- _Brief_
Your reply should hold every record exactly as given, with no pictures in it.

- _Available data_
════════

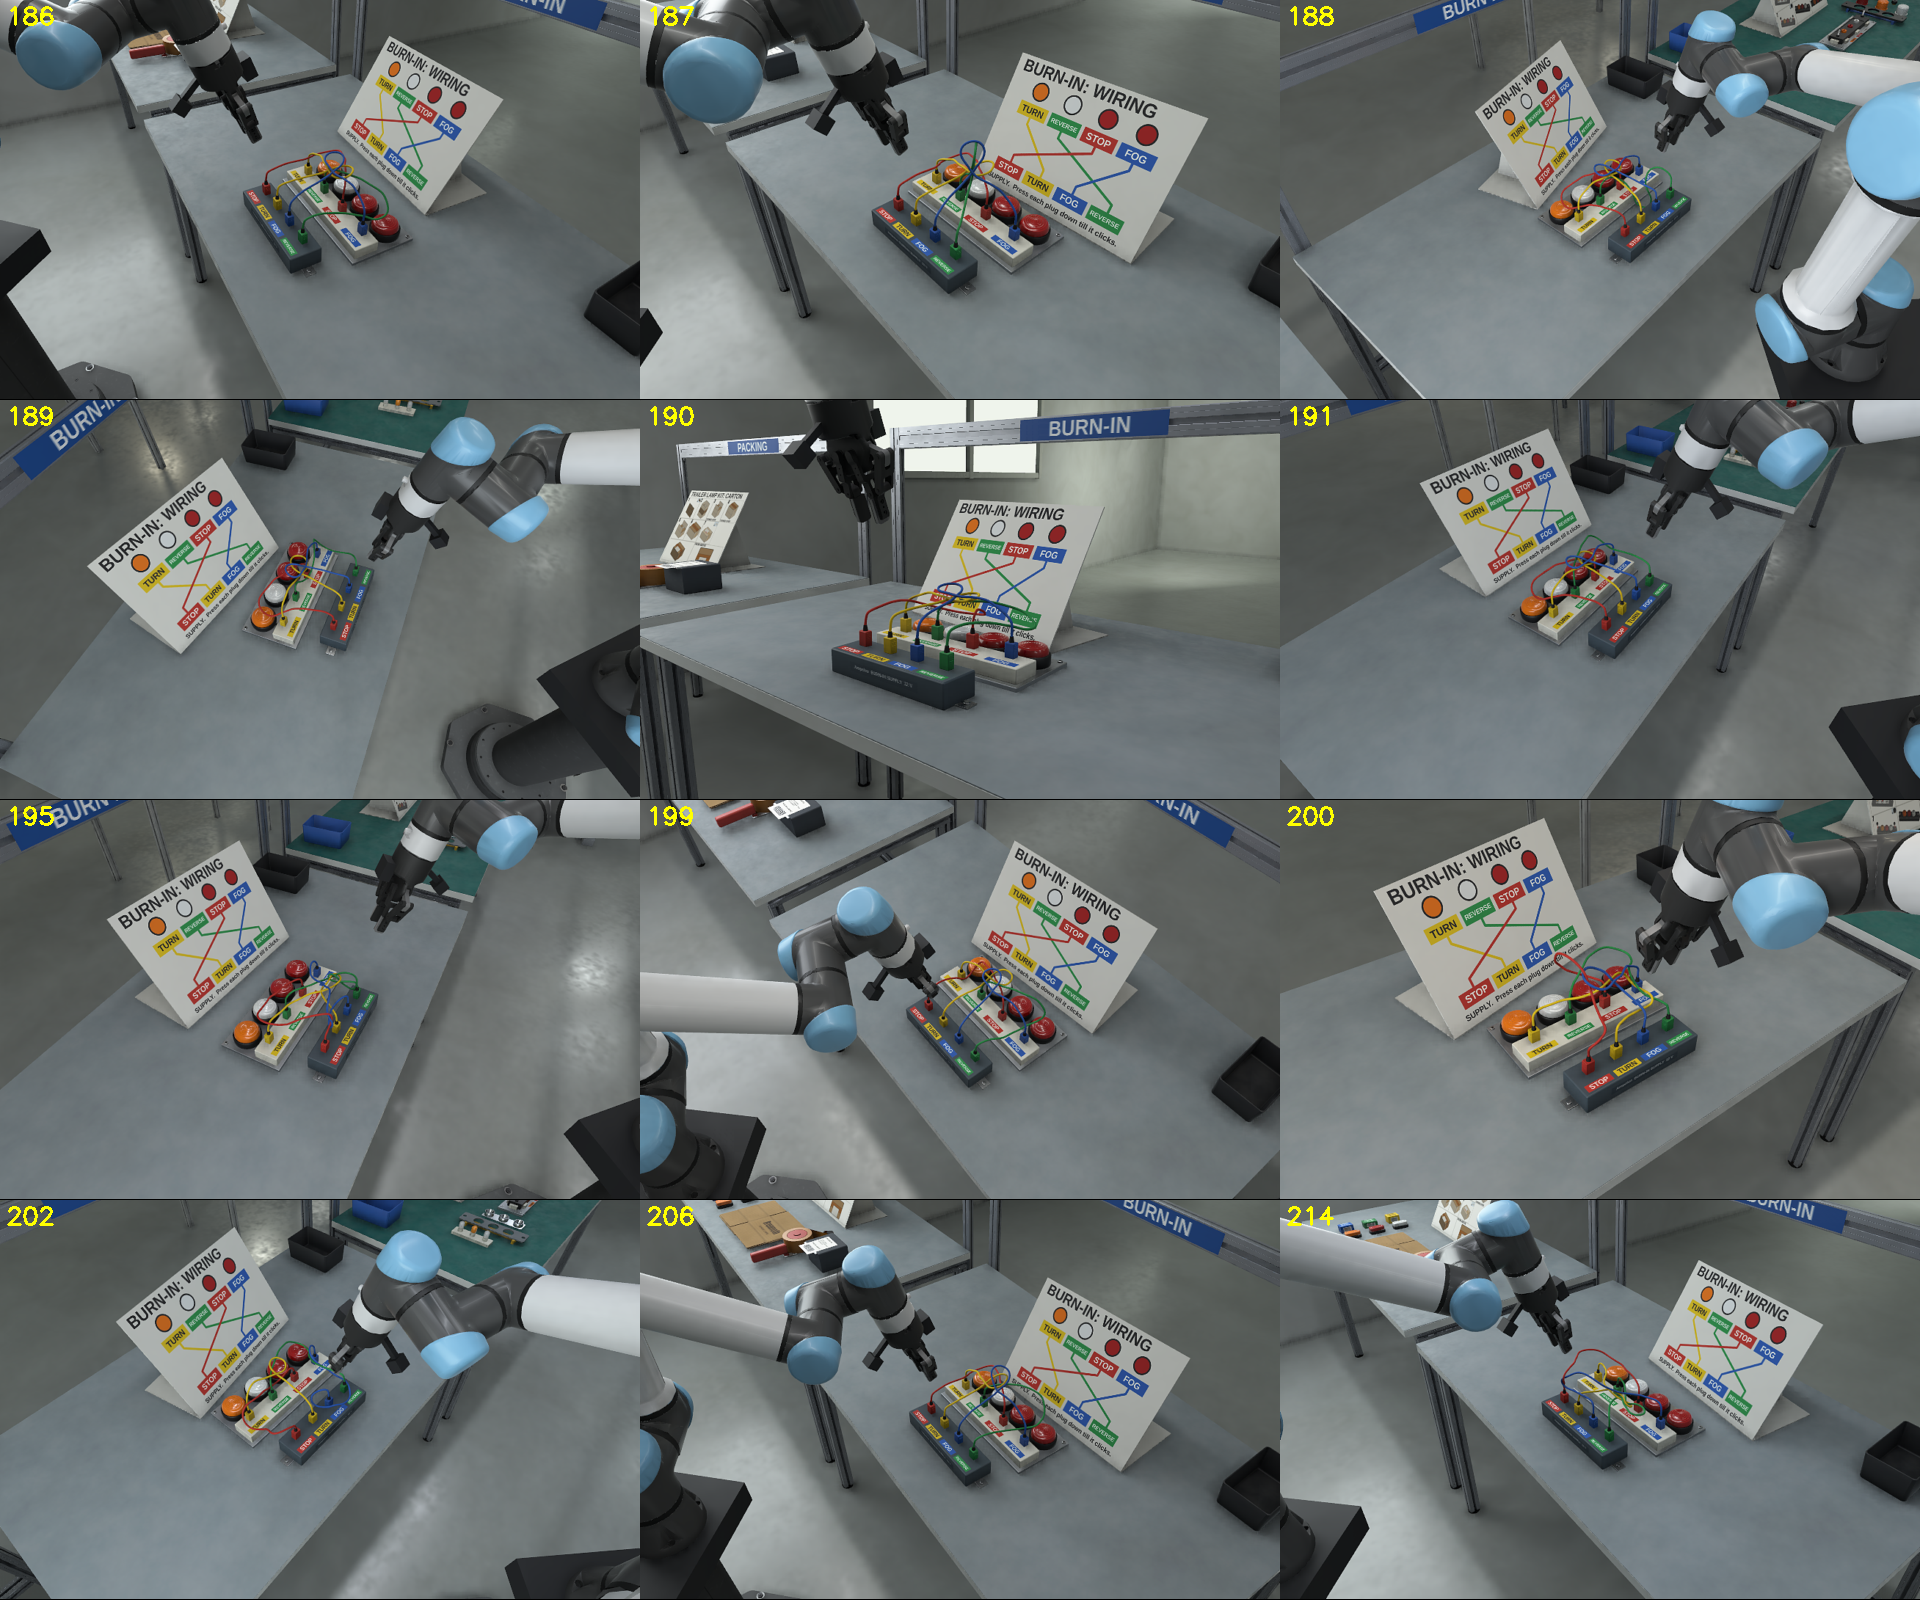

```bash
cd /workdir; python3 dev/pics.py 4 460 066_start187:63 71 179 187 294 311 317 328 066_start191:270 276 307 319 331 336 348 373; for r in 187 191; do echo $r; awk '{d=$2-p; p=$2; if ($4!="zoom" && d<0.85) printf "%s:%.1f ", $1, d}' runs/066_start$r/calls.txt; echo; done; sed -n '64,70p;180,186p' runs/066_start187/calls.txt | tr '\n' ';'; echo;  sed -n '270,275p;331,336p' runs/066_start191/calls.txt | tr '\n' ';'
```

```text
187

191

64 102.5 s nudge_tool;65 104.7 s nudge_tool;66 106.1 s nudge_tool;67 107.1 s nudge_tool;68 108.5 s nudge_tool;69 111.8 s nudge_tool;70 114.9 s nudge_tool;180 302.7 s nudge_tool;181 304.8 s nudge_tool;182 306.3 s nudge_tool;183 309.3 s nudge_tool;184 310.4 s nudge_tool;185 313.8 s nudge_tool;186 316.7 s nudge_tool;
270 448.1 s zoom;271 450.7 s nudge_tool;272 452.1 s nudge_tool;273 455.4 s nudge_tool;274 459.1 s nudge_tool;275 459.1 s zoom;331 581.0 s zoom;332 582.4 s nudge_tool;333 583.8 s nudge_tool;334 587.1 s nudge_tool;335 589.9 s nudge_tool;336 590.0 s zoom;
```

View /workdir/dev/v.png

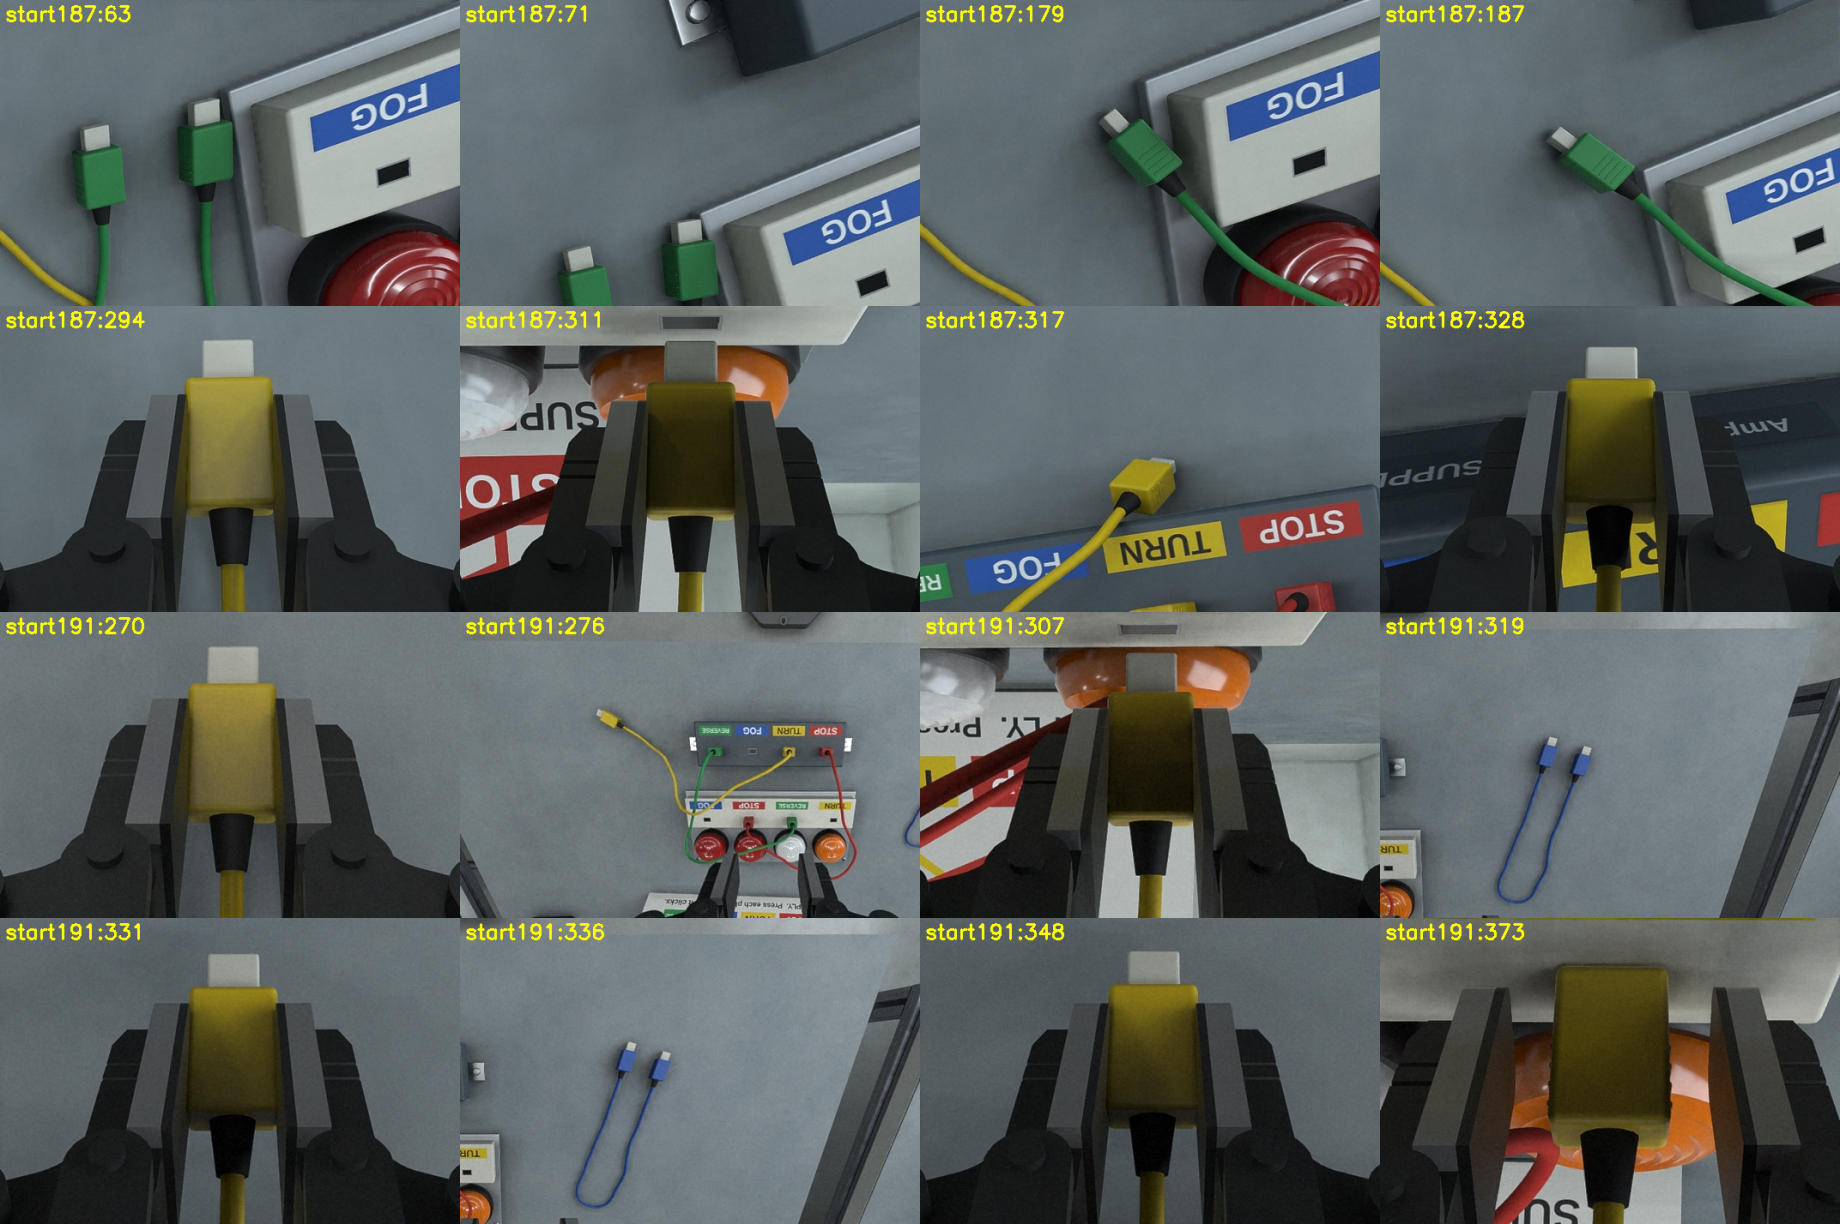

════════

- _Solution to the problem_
```bash
cd /workdir; python3 dev/pics.py 4 460 066_start187:63 71 179 187 294 311 317 328 066_start191:270 276 307 319 331 336 348 373; for r in 187 191; do echo $r; awk '{d=$2-p; p=$2; if ($4!="zoom" && d<0.85) printf "%s:%.1f ", $1, d}' runs/066_start$r/calls.txt; echo; done; sed -n '64,70p;180,186p' runs/066_start187/calls.txt | tr '\n' ';'; echo;  sed -n '270,275p;331,336p' runs/066_start191/calls.txt | tr '\n' ';'
```

```text
187

191

64 102.5 s nudge_tool;65 104.7 s nudge_tool;66 106.1 s nudge_tool;67 107.1 s nudge_tool;68 108.5 s nudge_tool;69 111.8 s nudge_tool;70 114.9 s nudge_tool;180 302.7 s nudge_tool;181 304.8 s nudge_tool;182 306.3 s nudge_tool;183 309.3 s nudge_tool;184 310.4 s nudge_tool;185 313.8 s nudge_tool;186 316.7 s nudge_tool;
270 448.1 s zoom;271 450.7 s nudge_tool;272 452.1 s nudge_tool;273 455.4 s nudge_tool;274 459.1 s nudge_tool;275 459.1 s zoom;331 581.0 s zoom;332 582.4 s nudge_tool;333 583.8 s nudge_tool;334 587.1 s nudge_tool;335 589.9 s nudge_tool;336 590.0 s zoom;
```

View /workdir/dev/v.png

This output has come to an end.